Горбачев не спал и крутился с боку на бок. Почему он не послушал Метлока, посла Америки? Гаврила Попов (с помощью, видно, КГБ Москвы) узнал о ГКЧП за две с лишним недели. Потом понял, что в Кремле ему не поверят. Попов подговорил Метлока, и тот сразу добился встречи, рассказал ему все как есть… — а он смеялся Метлоку в лицо, просто… как дурак… смеялся! Форос, чертов Форос… — да, боялся, боялся… ну и что? Никто ничего не докажет, никто. Где доказательства? Нет доказательств! Ну и все, остальное — брехня!
Он знал, что Ельцин не станет, не захочет связывать его с Форосом — это глупо. Но сегодня к Горбачеву ещё раз приходил следователь Лисов. Второй допрос (в отличие от предыдущего) Горбачеву не понравился. Да, в домике охраны работал телефон, то есть связь — была. Да, в его машинах, стоявших в гараже, находились все виды спутниковой связи — сорви бумажку с ворот (ворота были опечатаны бумажкой) и звони кому хочешь, — пожалуйста! Да, личная охрана, двадцать с лишним человек, остались верны Президенту страны; у них никто не отобрал табельное оружие, более того, все они вооружились «калашниковыми» и были готовы на любой прорыв, ребята подготовленные. В конце концов, Анатолий, его зять… да кто угодно, любой, самый верный парень из охраны, мог запросто перемахнуть через забор (территория дачи — огромная, легко затеряться) и сообщить миру о здоровье Президента, передать любое его обращение. Вместо этого 20-го, перед тем как заснуть, Горбачев, по совету Раисы Максимовны, записал на любительскую камеру свое слово к народам мира и тут же положил кассету… к себе в портфель. Куда торопиться?! Потом текст переписали ещё раз, потому что Анатолий схватил первую попавшуюся кассету: «9 1/2 недель», эротический фильм Лайна.
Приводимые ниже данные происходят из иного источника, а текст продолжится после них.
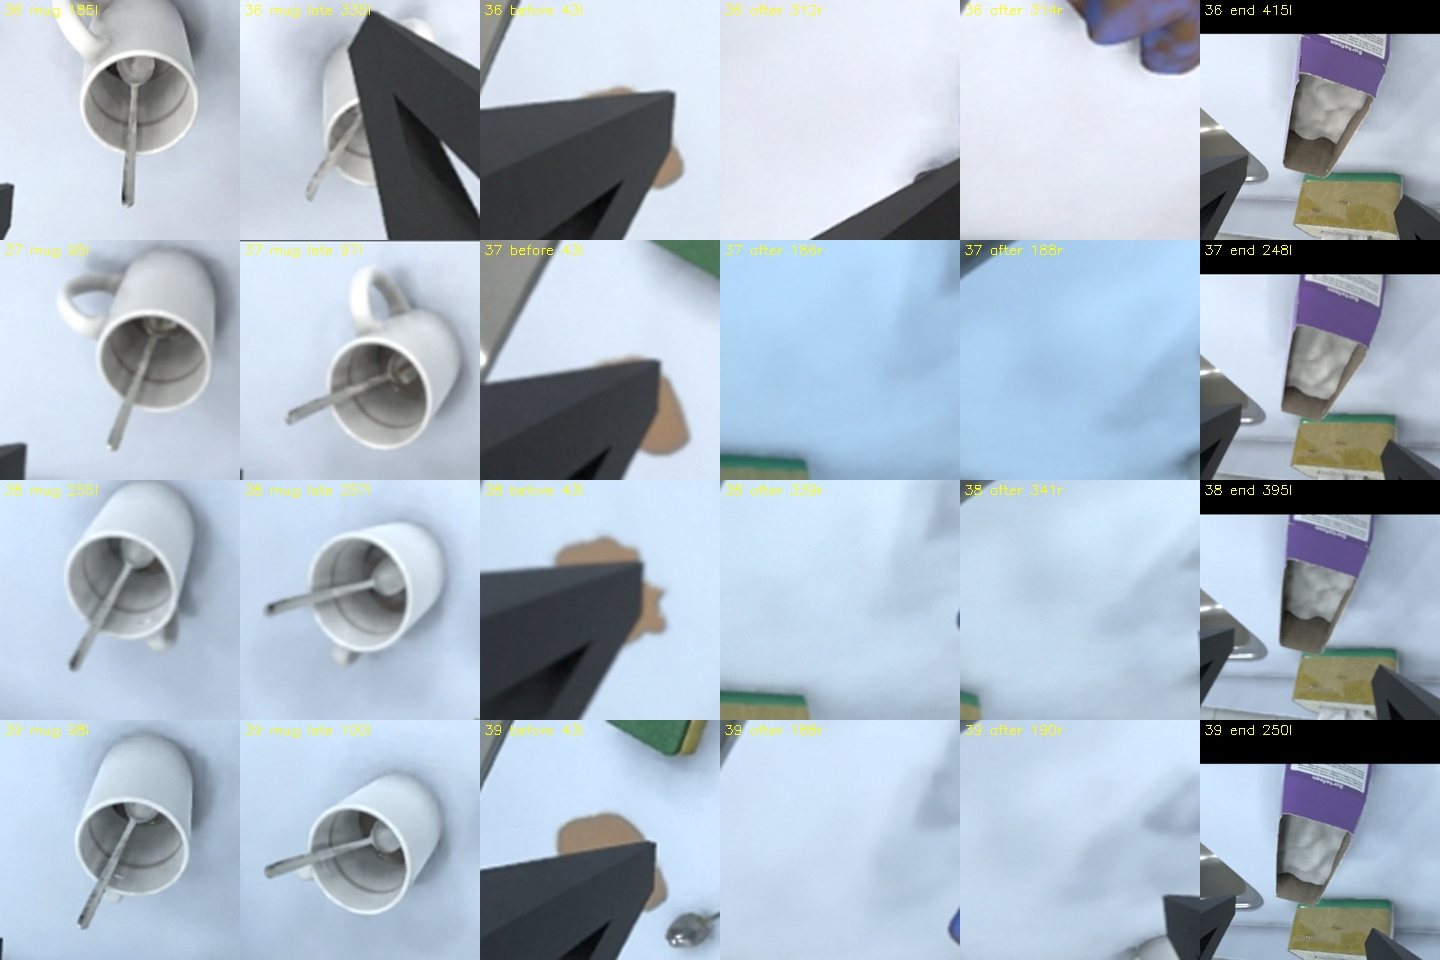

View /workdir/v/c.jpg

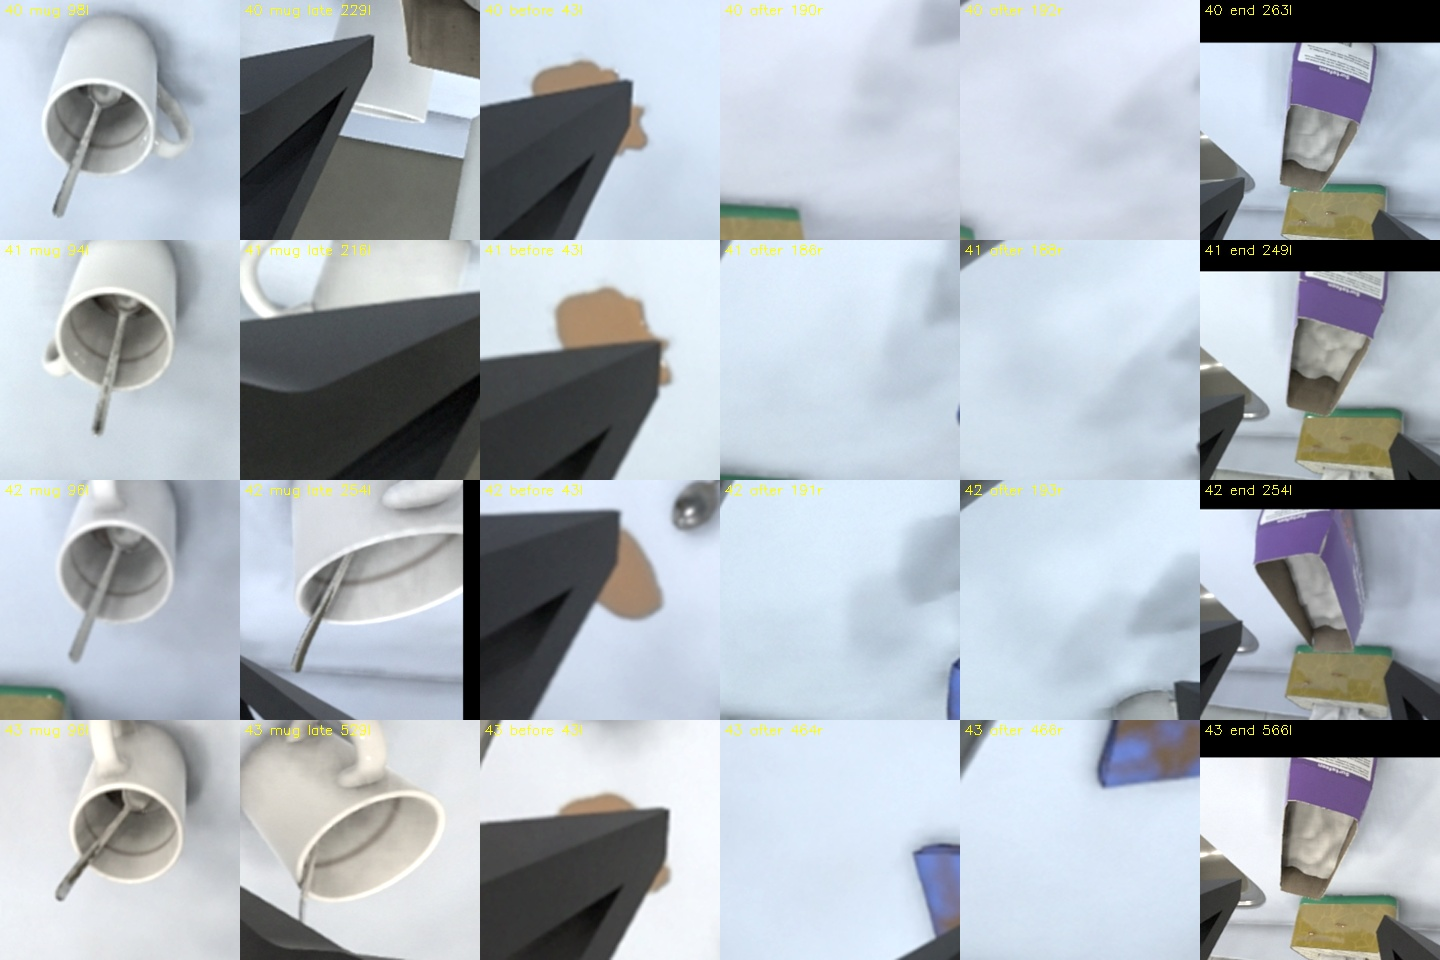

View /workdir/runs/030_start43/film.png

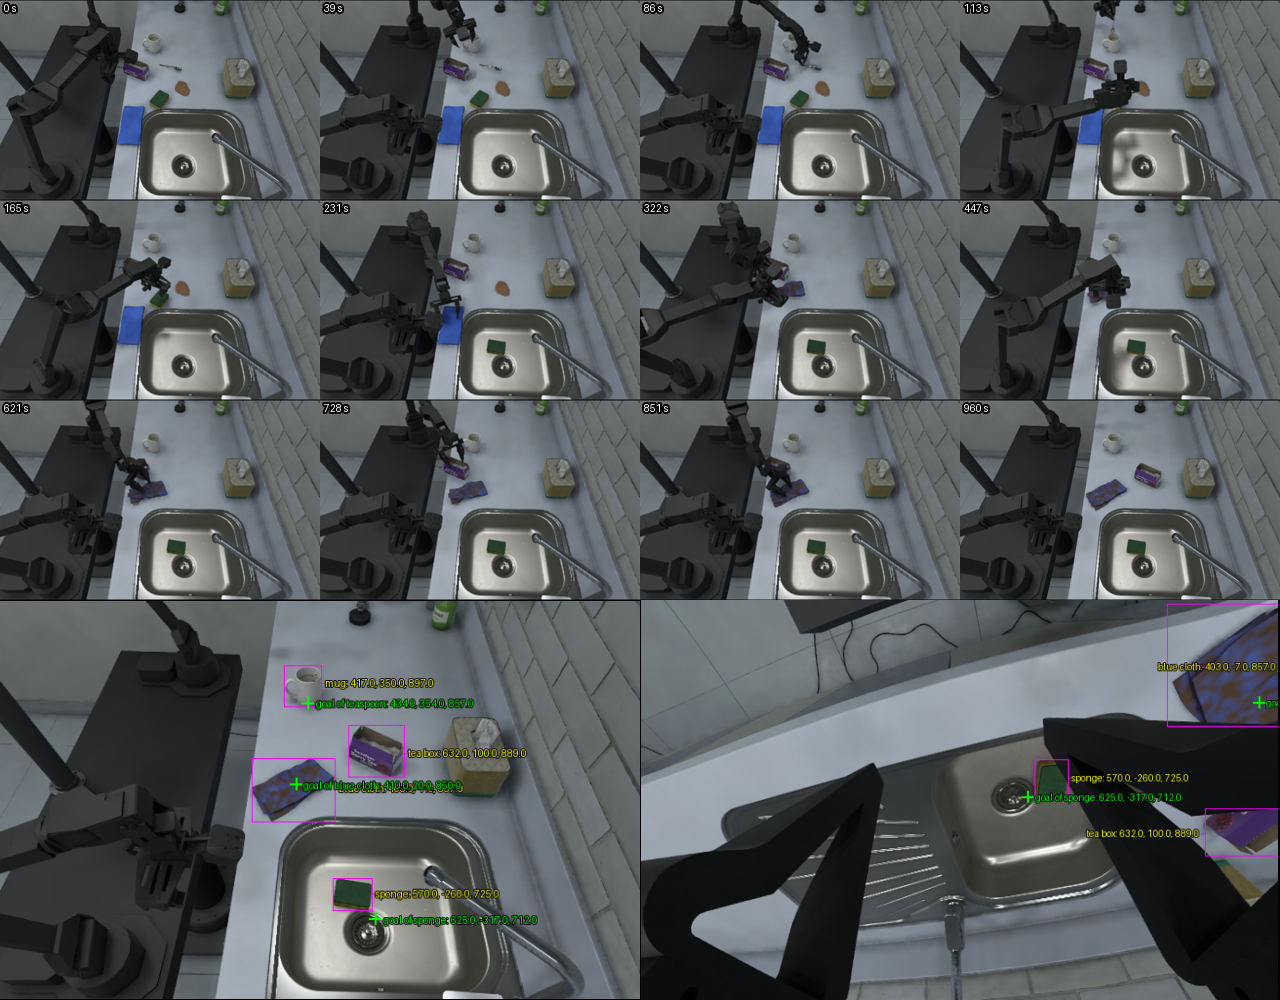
В тот момент, когда Микки Рурк проводил кусочком льда по животу голой Ким Бессинджер, в кадре появлялся Горбачев: «Я хочу обратиться ко всем людям доброй воли!..»
Самое главное: Лисов уже знал, а Горбачев подтвердил: после того как друзья-заговорщики объявили ему о ГКЧП, он (на прощание) крепко пожал им руки и задумчиво произнес: «Кто знает, может, у вас и впрямь что-то получится…»
Горбачеву не спалось — дрожали нервы.
После Фороса Ельцин стал главным человеком в государстве, — это значит, что рано или поздно Ельцин выкинет его из Кремля.
Если рано, то когда?
Горбачев зажег лампу и вдруг почувствовал, что он хочет есть. В-вот ведь… — сейчас это проблема: нужно вызывать охрану, она свяжется с дежурной сестрой-хозяйкой, — короче, через полчаса, не раньше, он получит бутерброд. Можно, правда, поднять с постели Ирину, дочь, но Горбачев не мог вспомнить, была ли Ирина на даче. Днем она ездила в ЦКБ, навещала мать, оттуда звонила ему на работу: дела у Раисы Максимовны были… хуже не придумаешь.